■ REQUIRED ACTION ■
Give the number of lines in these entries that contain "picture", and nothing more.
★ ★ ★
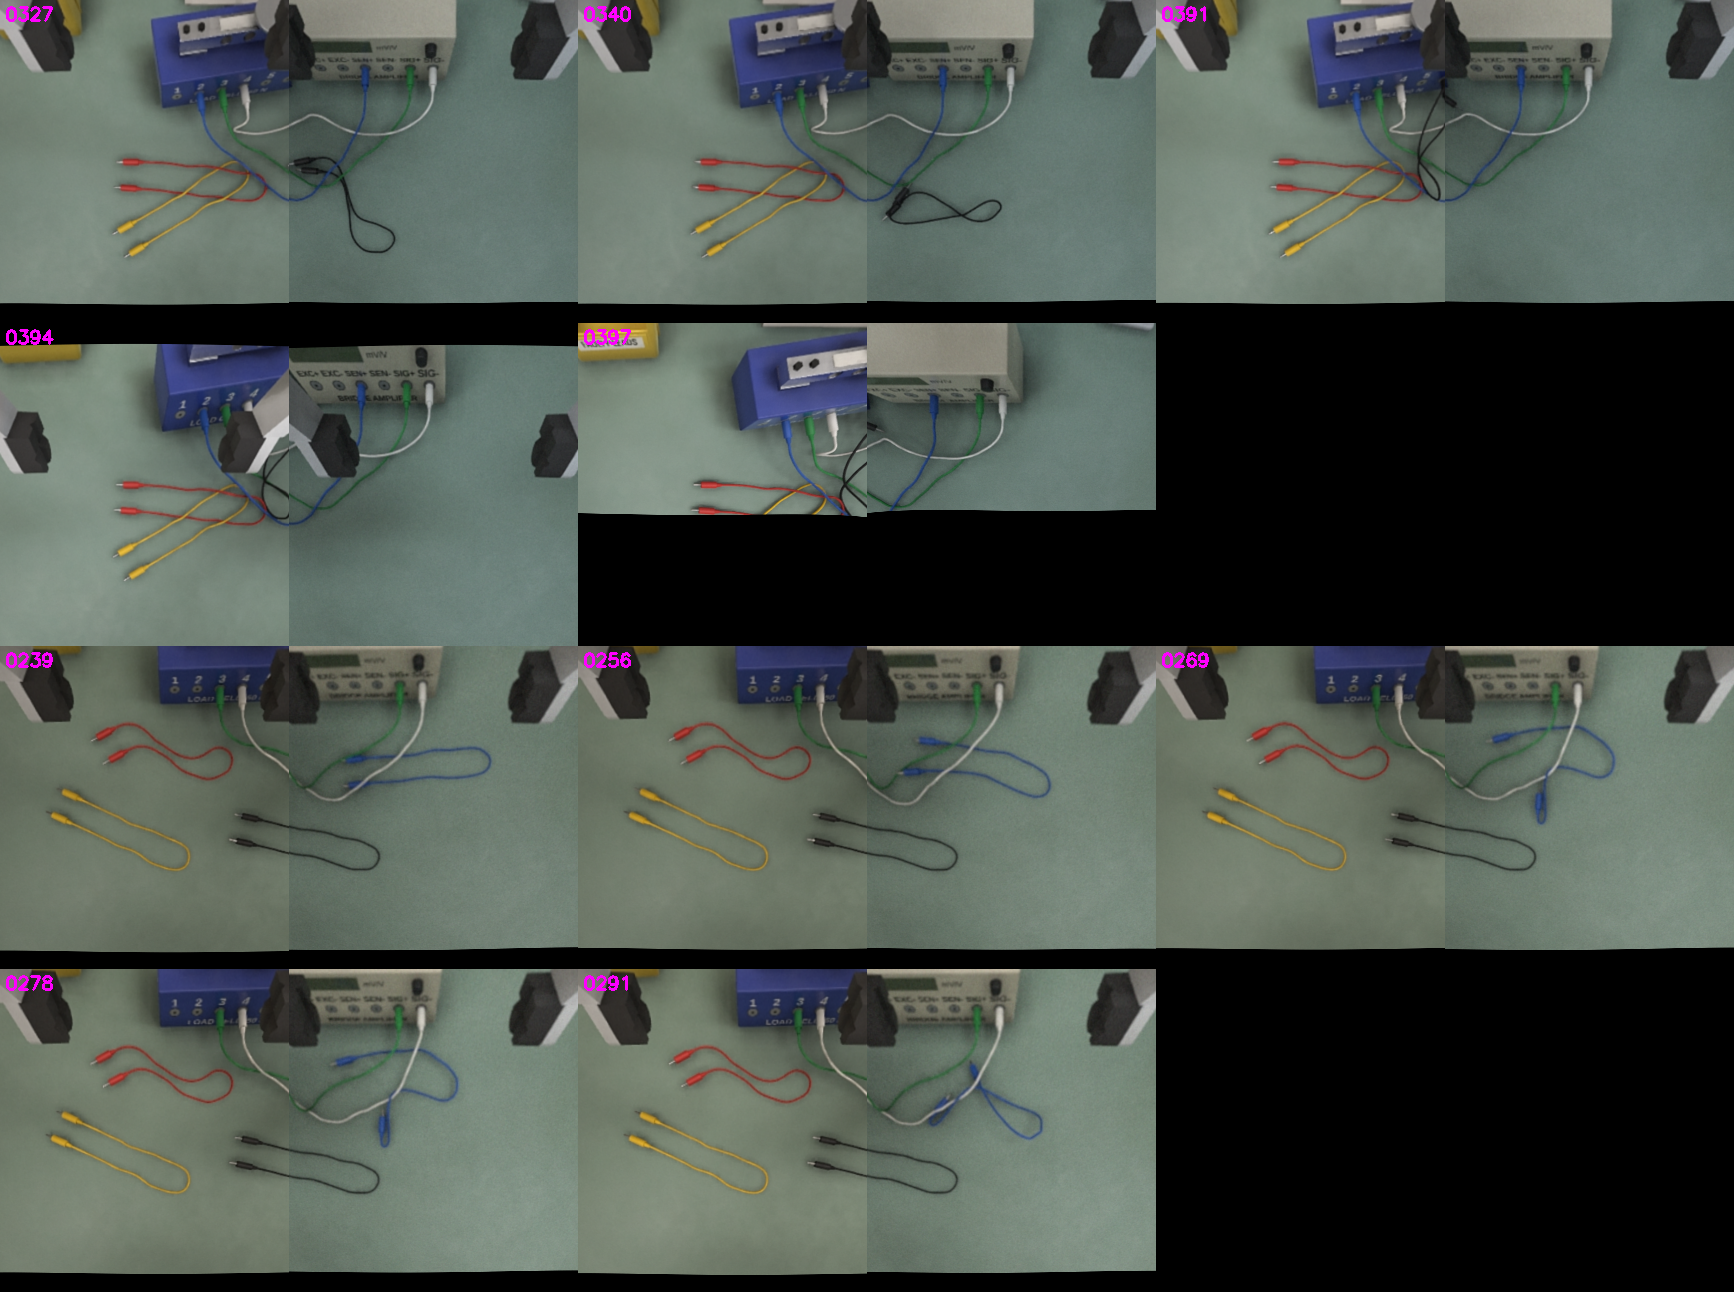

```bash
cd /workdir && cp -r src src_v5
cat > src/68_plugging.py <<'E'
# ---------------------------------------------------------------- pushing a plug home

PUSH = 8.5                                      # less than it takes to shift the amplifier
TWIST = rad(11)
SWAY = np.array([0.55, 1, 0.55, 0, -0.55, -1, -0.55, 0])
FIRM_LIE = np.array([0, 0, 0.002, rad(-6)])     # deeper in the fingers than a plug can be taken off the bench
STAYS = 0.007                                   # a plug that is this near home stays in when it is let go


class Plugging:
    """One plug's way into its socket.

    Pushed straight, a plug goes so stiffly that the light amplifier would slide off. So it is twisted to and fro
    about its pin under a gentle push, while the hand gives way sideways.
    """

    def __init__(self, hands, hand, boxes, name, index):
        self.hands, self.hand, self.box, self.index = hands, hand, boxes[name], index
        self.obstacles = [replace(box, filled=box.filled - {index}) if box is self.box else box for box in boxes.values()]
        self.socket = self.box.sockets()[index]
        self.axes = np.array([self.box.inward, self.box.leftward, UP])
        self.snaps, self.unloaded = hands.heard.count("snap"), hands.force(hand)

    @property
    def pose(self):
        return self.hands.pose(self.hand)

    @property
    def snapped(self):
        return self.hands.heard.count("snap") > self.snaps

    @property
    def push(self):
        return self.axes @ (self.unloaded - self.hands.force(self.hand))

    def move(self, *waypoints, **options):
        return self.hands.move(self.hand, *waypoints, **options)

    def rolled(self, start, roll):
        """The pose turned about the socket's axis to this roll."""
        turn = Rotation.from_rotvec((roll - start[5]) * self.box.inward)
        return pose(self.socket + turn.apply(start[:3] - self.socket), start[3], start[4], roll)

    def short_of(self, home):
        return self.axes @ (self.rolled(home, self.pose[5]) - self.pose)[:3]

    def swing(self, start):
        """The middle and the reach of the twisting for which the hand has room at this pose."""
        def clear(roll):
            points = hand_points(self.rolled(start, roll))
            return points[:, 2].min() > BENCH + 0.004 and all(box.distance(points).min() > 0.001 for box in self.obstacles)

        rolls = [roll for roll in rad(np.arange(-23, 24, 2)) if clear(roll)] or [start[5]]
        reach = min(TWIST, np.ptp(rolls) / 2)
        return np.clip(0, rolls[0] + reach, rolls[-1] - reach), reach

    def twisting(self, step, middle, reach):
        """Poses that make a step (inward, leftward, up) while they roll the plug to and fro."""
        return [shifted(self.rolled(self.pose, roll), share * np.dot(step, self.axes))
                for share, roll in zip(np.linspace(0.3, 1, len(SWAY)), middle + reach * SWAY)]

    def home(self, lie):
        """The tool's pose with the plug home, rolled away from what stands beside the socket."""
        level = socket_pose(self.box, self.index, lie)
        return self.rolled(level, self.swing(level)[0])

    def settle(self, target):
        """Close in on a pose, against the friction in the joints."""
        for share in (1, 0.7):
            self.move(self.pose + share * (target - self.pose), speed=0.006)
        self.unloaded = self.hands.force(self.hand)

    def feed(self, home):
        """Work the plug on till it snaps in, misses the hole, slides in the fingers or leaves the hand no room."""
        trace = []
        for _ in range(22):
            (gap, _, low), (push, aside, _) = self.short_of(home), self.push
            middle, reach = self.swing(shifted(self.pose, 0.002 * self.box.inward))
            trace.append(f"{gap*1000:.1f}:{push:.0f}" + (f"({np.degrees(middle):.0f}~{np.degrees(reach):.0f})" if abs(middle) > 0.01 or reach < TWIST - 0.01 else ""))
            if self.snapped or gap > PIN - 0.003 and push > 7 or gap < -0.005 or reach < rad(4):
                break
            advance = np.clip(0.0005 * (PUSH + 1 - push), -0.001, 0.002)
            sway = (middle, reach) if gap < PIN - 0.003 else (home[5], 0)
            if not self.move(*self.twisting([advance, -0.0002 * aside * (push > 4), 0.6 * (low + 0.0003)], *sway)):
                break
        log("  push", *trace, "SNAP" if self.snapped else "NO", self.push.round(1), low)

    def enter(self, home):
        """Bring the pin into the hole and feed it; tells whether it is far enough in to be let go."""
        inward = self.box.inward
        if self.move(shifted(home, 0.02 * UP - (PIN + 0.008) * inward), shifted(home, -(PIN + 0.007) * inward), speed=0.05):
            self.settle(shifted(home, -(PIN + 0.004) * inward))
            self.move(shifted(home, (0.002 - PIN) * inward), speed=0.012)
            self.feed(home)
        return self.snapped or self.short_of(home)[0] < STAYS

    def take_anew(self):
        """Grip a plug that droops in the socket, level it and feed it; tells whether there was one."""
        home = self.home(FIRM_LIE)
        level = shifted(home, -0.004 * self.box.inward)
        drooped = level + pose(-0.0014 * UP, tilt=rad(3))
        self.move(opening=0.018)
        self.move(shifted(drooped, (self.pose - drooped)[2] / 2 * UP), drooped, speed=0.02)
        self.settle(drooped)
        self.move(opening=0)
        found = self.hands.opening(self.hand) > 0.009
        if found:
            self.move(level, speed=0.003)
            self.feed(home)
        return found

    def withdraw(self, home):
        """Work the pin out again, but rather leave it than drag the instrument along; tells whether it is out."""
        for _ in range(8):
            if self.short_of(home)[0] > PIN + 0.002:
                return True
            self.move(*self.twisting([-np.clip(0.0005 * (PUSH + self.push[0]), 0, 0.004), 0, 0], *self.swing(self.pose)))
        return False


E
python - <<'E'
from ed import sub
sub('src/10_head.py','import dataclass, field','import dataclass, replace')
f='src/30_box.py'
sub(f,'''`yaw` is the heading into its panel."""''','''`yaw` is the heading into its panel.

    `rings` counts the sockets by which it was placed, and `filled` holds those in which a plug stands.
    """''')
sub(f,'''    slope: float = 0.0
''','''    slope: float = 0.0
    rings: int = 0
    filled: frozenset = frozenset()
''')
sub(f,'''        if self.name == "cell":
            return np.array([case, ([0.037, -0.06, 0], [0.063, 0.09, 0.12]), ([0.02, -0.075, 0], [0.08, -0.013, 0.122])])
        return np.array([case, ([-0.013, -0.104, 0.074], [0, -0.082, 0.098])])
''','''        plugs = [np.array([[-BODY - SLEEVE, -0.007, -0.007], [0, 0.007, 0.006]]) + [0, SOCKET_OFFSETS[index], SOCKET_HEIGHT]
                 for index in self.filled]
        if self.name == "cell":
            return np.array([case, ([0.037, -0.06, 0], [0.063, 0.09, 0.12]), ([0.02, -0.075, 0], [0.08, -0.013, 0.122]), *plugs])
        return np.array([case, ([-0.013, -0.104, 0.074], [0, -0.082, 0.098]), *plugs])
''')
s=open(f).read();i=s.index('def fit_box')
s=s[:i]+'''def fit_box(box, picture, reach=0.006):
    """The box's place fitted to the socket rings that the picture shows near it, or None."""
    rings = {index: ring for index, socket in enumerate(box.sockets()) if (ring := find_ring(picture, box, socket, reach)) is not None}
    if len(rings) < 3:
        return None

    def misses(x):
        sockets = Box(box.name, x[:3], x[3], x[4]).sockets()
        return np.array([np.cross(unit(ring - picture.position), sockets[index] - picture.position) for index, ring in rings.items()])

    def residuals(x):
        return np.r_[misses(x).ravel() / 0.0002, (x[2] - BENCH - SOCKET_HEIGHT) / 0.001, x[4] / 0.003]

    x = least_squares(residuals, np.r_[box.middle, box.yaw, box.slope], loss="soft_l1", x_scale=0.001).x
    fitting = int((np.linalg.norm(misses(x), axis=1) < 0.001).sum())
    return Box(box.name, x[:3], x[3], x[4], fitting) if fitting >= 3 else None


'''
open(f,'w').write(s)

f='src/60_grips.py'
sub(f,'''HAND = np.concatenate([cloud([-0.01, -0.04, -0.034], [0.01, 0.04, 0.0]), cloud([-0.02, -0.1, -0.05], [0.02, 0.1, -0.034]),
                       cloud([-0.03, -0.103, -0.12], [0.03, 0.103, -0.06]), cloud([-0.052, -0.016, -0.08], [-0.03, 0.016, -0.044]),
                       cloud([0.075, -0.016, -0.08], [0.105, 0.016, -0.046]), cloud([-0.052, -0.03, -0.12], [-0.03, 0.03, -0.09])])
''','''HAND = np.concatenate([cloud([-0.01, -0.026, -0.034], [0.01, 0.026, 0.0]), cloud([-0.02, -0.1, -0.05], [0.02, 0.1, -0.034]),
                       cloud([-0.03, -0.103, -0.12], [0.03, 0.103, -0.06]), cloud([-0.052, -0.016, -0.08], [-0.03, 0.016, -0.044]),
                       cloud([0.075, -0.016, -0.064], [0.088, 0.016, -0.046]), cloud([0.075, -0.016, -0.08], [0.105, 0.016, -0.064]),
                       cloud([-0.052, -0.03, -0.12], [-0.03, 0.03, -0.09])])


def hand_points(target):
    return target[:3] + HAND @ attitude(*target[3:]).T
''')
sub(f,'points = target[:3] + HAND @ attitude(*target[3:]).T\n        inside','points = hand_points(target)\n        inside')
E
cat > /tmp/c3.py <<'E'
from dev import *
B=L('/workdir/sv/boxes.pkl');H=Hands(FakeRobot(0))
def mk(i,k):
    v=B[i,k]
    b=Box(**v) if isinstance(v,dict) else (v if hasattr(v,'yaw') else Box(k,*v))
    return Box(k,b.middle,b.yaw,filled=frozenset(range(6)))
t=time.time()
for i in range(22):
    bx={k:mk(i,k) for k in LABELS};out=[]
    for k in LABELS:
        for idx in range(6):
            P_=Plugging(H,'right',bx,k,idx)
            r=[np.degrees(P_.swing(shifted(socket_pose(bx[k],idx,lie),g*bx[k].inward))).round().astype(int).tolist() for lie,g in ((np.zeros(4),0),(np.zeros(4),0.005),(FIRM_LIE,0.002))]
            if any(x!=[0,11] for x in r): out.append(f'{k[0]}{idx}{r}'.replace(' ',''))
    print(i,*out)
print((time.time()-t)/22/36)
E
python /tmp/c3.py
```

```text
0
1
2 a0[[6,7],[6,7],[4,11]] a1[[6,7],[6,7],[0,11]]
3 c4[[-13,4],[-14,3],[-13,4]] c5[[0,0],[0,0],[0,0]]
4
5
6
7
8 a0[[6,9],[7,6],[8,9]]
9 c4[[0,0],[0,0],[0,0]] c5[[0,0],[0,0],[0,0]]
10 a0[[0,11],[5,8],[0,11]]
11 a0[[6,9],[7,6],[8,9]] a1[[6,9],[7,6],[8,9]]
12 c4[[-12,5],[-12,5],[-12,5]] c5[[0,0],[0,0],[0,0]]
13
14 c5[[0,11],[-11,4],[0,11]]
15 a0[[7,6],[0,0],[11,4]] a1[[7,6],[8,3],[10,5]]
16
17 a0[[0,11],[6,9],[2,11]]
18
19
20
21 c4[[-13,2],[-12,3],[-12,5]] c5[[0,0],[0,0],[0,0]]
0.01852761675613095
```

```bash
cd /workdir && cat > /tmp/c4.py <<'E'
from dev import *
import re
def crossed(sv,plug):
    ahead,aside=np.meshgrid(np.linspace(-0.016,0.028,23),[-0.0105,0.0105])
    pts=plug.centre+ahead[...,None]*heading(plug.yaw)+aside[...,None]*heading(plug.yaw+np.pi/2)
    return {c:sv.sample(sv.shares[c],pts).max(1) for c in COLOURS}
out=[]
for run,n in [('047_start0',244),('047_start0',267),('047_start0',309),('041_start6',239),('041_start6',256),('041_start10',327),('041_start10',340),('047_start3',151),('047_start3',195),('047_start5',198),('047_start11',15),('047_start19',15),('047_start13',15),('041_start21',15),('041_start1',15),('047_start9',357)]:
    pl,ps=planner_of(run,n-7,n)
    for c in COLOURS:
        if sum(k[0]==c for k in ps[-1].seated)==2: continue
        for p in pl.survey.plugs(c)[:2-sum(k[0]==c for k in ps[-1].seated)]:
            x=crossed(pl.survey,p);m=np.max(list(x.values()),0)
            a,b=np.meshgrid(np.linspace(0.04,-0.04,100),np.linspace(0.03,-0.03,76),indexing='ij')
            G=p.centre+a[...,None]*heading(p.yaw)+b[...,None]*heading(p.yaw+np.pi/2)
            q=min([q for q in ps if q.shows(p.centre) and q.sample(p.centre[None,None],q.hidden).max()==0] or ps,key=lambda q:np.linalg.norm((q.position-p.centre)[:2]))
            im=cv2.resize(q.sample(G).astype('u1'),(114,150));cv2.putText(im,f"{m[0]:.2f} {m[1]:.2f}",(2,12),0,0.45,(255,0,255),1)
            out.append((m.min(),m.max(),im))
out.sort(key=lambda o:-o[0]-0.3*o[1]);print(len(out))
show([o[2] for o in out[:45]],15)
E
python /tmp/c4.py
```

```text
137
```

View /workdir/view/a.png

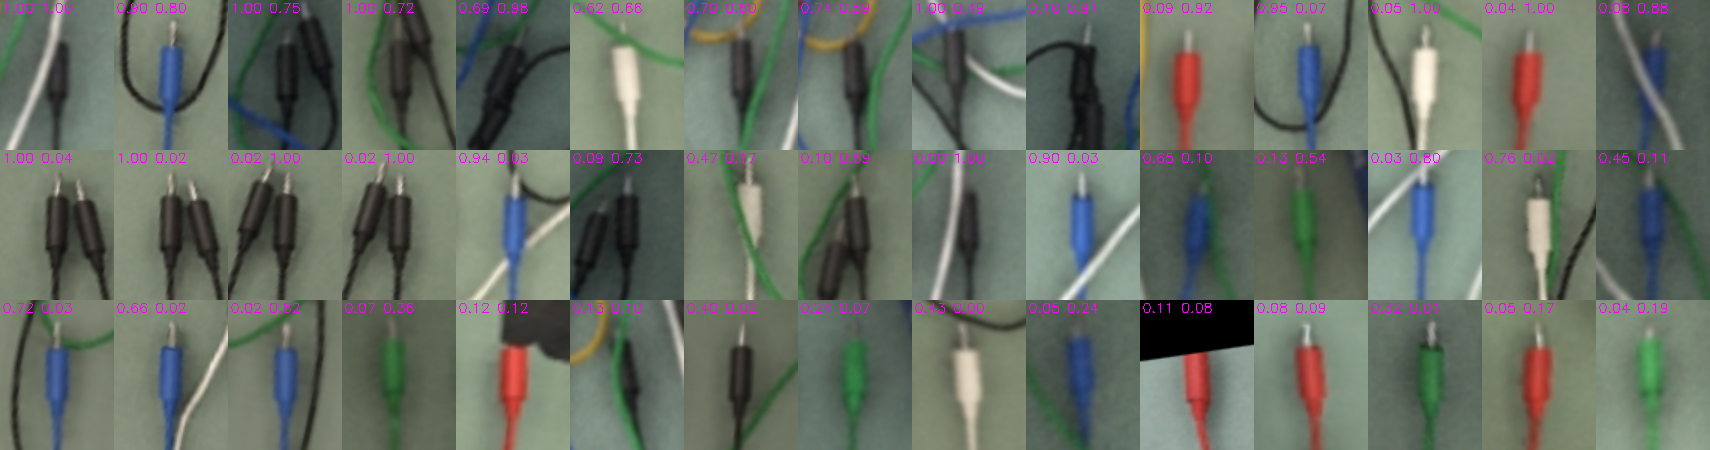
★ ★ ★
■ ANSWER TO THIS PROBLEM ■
4